Now, before I get into this, I know I’m writing as a British person and despite me saying I’m direct, I can still come over all ‘British’, when it comes to emotions. What do I mean? I would say in my experience that it’s a rare thing for a Brit to have an emotional outburst in public. If someone starts shouting or crying out in public (and yes I’ve done it), it’s a rare thing and it’s generally accompanied by feelings of guilt and embarrassment…and sometimes a body-weight of alcohol. I can count on two hands the number of times I’ve lost it in public when it comes to crying (as an adult) and each time I’ve been absolutely mortified by the experience. Lots of apologising and blushing hideousness follows the snotting, loud crying and swearing.

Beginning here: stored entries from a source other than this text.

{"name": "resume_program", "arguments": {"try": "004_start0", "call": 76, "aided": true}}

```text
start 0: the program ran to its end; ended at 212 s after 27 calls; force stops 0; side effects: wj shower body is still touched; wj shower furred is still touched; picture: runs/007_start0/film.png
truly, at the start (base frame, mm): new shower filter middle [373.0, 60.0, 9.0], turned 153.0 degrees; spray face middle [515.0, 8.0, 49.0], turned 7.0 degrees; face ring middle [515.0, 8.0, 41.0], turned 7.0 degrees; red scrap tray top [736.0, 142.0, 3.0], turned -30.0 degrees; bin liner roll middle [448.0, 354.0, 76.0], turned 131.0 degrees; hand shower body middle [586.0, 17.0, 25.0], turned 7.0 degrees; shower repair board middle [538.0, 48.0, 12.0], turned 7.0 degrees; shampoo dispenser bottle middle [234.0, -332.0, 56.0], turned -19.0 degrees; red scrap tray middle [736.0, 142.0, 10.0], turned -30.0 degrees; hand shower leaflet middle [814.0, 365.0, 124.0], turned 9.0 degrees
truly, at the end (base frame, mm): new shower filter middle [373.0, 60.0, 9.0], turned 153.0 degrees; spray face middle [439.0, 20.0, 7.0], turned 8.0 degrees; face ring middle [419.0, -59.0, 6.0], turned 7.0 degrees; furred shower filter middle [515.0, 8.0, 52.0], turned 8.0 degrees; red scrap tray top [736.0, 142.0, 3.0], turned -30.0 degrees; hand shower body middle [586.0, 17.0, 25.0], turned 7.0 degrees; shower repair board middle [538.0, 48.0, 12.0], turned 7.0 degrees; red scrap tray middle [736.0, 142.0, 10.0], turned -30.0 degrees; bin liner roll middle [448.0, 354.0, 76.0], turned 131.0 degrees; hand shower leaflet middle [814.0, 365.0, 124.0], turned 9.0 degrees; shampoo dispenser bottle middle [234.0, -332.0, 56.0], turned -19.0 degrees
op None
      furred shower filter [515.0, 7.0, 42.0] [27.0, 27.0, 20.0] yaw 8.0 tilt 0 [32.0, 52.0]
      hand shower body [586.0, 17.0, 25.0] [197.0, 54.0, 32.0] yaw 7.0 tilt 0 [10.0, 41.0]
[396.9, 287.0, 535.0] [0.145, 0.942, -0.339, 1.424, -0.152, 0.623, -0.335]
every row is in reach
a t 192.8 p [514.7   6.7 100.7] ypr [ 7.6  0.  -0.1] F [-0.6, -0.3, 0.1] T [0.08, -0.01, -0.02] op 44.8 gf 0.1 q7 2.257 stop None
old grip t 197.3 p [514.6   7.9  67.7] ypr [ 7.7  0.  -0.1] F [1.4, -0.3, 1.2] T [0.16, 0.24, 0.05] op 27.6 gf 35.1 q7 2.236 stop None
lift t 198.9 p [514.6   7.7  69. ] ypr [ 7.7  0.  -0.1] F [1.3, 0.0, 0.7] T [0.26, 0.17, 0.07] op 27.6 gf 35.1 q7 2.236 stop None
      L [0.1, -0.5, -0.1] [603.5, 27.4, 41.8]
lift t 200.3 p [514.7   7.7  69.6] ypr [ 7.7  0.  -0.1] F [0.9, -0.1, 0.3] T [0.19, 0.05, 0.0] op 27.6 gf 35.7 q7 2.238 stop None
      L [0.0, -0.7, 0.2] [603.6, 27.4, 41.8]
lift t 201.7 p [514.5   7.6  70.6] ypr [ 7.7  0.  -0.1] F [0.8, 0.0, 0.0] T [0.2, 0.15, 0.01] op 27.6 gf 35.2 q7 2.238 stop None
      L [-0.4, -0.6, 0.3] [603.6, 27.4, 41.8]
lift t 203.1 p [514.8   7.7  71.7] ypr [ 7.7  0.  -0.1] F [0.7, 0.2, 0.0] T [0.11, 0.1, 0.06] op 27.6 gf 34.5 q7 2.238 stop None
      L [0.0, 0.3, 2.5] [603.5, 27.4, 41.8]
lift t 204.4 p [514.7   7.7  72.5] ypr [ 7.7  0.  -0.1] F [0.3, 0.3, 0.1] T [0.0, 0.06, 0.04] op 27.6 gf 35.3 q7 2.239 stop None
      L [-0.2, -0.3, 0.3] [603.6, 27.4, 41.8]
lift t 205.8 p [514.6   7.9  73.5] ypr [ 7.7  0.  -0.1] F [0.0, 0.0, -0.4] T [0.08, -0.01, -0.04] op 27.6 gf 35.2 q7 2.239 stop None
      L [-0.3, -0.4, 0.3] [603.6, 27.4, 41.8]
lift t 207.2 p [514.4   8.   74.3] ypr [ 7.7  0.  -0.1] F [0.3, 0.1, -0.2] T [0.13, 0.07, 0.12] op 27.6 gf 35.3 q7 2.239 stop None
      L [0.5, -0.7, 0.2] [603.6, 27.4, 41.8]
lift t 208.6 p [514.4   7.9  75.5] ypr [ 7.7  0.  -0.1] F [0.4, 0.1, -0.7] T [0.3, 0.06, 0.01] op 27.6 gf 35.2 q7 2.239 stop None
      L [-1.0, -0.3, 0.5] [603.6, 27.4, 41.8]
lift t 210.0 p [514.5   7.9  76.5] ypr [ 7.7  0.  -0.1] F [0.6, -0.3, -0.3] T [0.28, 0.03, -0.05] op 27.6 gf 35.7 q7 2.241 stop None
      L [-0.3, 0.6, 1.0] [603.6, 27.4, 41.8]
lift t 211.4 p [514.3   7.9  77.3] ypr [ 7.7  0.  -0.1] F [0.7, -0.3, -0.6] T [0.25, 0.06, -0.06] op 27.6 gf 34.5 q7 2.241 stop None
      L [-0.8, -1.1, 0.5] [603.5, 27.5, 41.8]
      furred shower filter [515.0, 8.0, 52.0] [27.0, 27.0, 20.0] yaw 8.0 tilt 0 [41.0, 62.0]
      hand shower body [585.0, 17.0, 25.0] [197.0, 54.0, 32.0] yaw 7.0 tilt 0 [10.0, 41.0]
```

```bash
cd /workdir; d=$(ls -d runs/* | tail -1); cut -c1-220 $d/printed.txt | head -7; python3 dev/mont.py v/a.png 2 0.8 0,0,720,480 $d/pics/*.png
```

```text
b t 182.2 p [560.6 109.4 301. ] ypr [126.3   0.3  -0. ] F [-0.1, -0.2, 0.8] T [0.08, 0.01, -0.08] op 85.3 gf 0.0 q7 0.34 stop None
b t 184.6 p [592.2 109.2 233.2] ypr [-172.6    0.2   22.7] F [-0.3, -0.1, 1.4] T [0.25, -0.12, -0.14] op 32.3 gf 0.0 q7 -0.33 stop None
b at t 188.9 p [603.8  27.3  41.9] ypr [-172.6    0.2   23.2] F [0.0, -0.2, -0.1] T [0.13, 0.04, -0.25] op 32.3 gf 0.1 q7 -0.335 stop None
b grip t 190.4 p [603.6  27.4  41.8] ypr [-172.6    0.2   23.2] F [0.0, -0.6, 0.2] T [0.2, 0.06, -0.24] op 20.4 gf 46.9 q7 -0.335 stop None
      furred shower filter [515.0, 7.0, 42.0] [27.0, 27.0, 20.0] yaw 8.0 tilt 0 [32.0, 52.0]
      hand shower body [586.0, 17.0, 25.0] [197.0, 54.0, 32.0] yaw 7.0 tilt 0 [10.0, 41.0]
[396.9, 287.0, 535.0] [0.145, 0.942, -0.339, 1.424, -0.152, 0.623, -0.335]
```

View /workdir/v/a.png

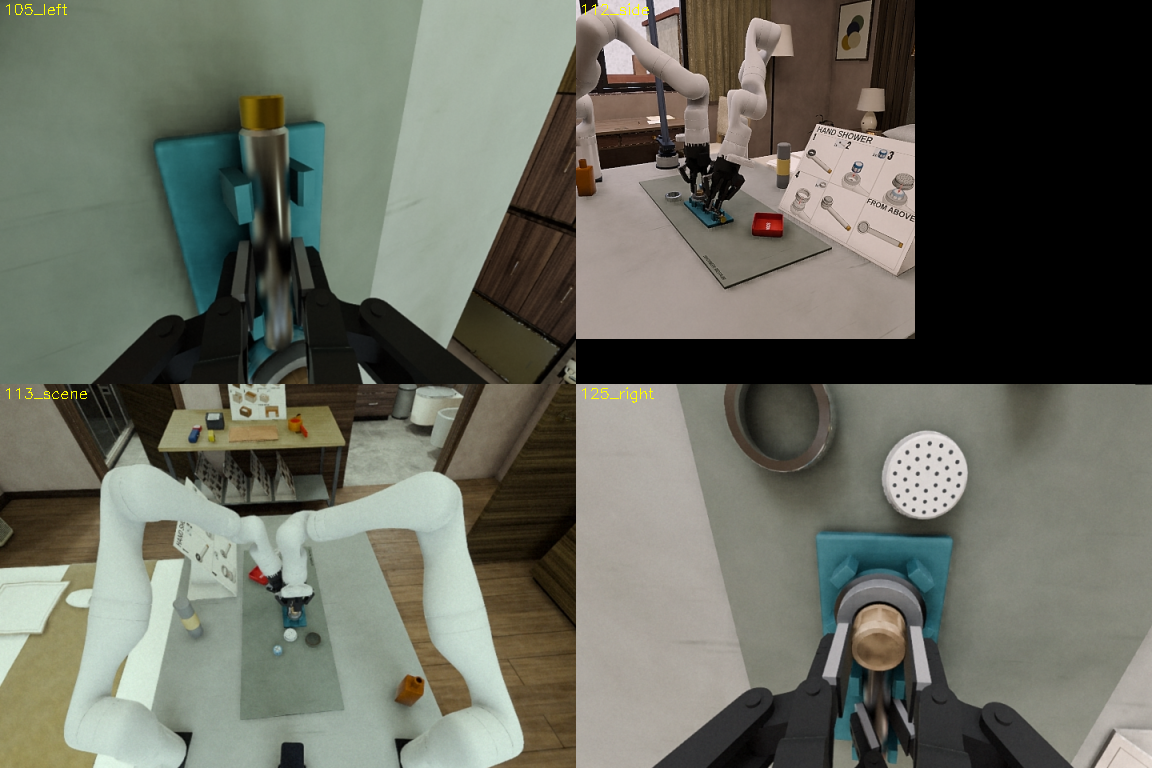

However, that’s not to say we Brits have the monopoly on this. When I speak to my mates from overseas, who are part of this community, very few of them have been able to have the freedom to express themselves around their emotions and their childlessness. Now is that because we’re wearing masks to protect ourselves, or is it because we’re not ‘allowed’ to show these emotions? As Grampa Simpson would say ‘a little from column A and a little from column B’.      

And I get that we need to wear a mask in order to protect ourselves, I really do, because if nothing else we need to be able to function on a day-to-day, hour-to-hour or even minute-to-minute basis. Because let’s face it, if we were to utterly unleash our emotions, it could be a bloody scary experience, not just for us, but those around us. 

But, what I would say is when we do have the opportunity to unleash, it’s liberating. When we have the space to put the words together to talk about the things behind the mask, it’s utterly freeing. And I spoke about the mask before, in a previous blog post, it remains one of my favourites, because it was the first time I absolutely unleashed all my fury and anger about my childlessness. It was the first time I allowed the mask to drop and I gave myself permission to fucking blast. And, I discovered I wasn’t ‘fine’, ‘happy’ or ‘coping’. Oh no! I was bloody furious and heart broken.

Being part of polite society also means context is a huge thing. I don’t know about you but I can’t go into a business meeting with mascara running down my face mid-meltdown, nor can I start walloping the closest parent to me, just because they have what I want. Tempting though it is, at times when they’re being an insensitive arsehole, waxing lyrical about how they didn’t know love until they were a parent…*eye roll*.

But the thing is, when we aren’t able to come out from behind the mask, or dive beneath the surface to explore our iceberg of emotions about the shitty circumstances, then we are left with what’s on the surface. We’re reduced to the limits of our words and our repressed emotions. And that’s typically un-nuanced expressions that don’t convey anything. The beige expressions that say we’re ‘fine’, when asked how we are, because it’s simply too painful to say, ‘Thanks for asking, actually, I feel utterly destroyed by my childlessness. I’ve actually been having a loud, snotty cry in the toilets, because I’m struggling to cope’.

So, let me be clear here, there’s nothing wrong with having a mask and there’s been plenty of times it’s enabled me to get through something or protected me from real pain when I’m not able to show it. But the problem comes when we are reduced to just those bland words that prevent us from engaging with the real emotions beneath the surface. The ones that mean we don’t progress through our grief and become stuck, or allow us to lose our sense of ourselves, when we become the mask.

That’s when the tip of the iceberg, or the mask, becomes confining and restrictive, numbing us of the reality of our emotions. Allowing us to disconnect from people around us and planting impossible sheer sheets of ice to stop people getting close. It’s a horrible, lonely and scary place to be, and I know because I’ve been there.

So, get familiar with the tip of your own iceberg and the bland words that help you to protect you from your emotions, or distance you from other people, or both. If nothing else, it means you can find yourself behind the mask, just so you know that it is just one facet of what makes you, you.